- Helicobacter pylori strain HPAG1 is a well-characterized clinical isolate obtained from a patient with gastric adenocarcinoma in the United States. It belongs to the hpEurope population and was among the first H. pylori strains to be fully sequenced after the prototypical strains 26695 and J99.
- HPAG1 is of particular interest due to its association with malignancy, and it has contributed significantly to comparative genomic studies seeking to link specific bacterial genotypes with cancer risk. The complete genome of HPAG1 has provided insight into the diversity and plasticity of H. pylori virulence factors, especially in the context of strains isolated from patients with advanced gastric pathology.
- A defining feature of HPAG1 is the presence of an intact and functional cag pathogenicity island (cagPAI), which encodes a type IV secretion system (T4SS) responsible for translocating the CagA oncoprotein into host epithelial cells. The CagA protein in HPAG1 is of the Western-type, containing EPIYA-A, -B, and -C motifs, which, when phosphorylated, interfere with host cell signaling by activating phosphatases such as SHP-2. These interactions result in cytoskeletal rearrangements, cell elongation (“hummingbird” phenotype), junctional disruption, and increased secretion of pro-inflammatory cytokines, especially interleukin-8 (IL-8). The ability of HPAG1 to robustly activate these pathways aligns with its origin from a cancer patient and underscores its utility in studying oncogenic transformation.

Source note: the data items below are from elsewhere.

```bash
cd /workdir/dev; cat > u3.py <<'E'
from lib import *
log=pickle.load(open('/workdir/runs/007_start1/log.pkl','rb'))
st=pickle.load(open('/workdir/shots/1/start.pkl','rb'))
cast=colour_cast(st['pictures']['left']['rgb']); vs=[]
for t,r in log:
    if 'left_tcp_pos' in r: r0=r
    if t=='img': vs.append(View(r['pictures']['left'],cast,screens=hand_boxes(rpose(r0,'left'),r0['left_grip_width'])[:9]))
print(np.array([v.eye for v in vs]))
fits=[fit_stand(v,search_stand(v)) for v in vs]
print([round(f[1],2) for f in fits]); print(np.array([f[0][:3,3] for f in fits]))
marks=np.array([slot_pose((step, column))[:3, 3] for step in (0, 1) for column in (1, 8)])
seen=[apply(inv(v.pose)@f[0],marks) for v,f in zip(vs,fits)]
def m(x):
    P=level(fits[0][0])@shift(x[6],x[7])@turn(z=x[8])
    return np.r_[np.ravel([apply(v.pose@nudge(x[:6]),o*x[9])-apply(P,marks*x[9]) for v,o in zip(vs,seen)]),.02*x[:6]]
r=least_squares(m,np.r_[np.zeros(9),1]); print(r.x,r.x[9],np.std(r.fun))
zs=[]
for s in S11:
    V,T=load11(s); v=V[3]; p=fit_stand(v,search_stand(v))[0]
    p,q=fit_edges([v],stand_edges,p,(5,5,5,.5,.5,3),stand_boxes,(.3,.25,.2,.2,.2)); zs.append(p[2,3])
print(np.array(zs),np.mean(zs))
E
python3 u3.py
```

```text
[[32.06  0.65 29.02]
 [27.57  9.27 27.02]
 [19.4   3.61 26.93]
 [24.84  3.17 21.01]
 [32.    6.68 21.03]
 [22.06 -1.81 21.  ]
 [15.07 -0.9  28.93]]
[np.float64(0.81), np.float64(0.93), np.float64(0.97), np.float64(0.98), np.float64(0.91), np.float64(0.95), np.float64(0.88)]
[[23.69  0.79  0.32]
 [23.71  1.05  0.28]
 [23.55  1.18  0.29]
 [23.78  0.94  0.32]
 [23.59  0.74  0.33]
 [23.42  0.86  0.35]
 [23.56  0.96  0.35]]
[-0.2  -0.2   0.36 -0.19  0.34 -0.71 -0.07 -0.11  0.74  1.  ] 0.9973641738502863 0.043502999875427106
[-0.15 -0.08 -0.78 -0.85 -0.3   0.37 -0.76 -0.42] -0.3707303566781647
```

- HPAG1 also produces a highly active form of the Vacuolating cytotoxin A (VacA), with the s1/m1 genotype, associated with strong vacuolating activity in epithelial cells. VacA contributes to tissue damage, promotes immune evasion by interfering with T-cell activation, and affects mitochondrial function. The combined action of CagA and VacA in HPAG1 leads to synergistic damage to gastric epithelial integrity and promotes a pro-carcinogenic microenvironment. These virulence factors have made HPAG1 a preferred model for dissecting the molecular mechanisms of gastric epithelial injury and carcinogenesis.
- In addition to CagA and VacA, HPAG1 expresses several outer membrane proteins (OMPs), including BabA, which mediates adherence to Lewis b blood group antigens on gastric epithelial cells. Adherence is crucial for efficient delivery of CagA and for bacterial persistence. HPAG1 also contains other adhesins such as HopQ and OipA, although their expression may vary due to phase variation, a common regulatory mechanism in H. pylori. These adhesins contribute to tissue tropism, immune modulation, and chronic colonization, which are all central to the development of long-term infection and, ultimately, disease progression.
- The genome of HPAG1 has also revealed insights into H. pylori’s plasticity zones, regions of high genetic variability that often harbor strain-specific virulence or metabolic genes. Compared to the 26695 and J99 strains, HPAG1 contains unique sequences in its plasticity region, including genes involved in DNA modification and restriction-modification systems, which may influence genome stability and adaptability. These differences have been important in comparative genomics, helping to delineate genotype-phenotype correlations and understand the evolutionary pathways that lead to increased cancer risk.
- In summary, H. pylori strain HPAG1 is a highly virulent, cancer-associated isolate with a functional cagPAI and active VacA, making it an ideal model for studying the mechanisms of gastric inflammation, epithelial transformation, and carcinogenesis. Its genomic features provide valuable information for identifying bacterial determinants linked to disease severity and for exploring how bacterial diversity contributes to clinical outcomes. HPAG1 remains a vital tool in both experimental and comparative studies aimed at unraveling the complex interplay between H. pylori, host factors, and gastric cancer development.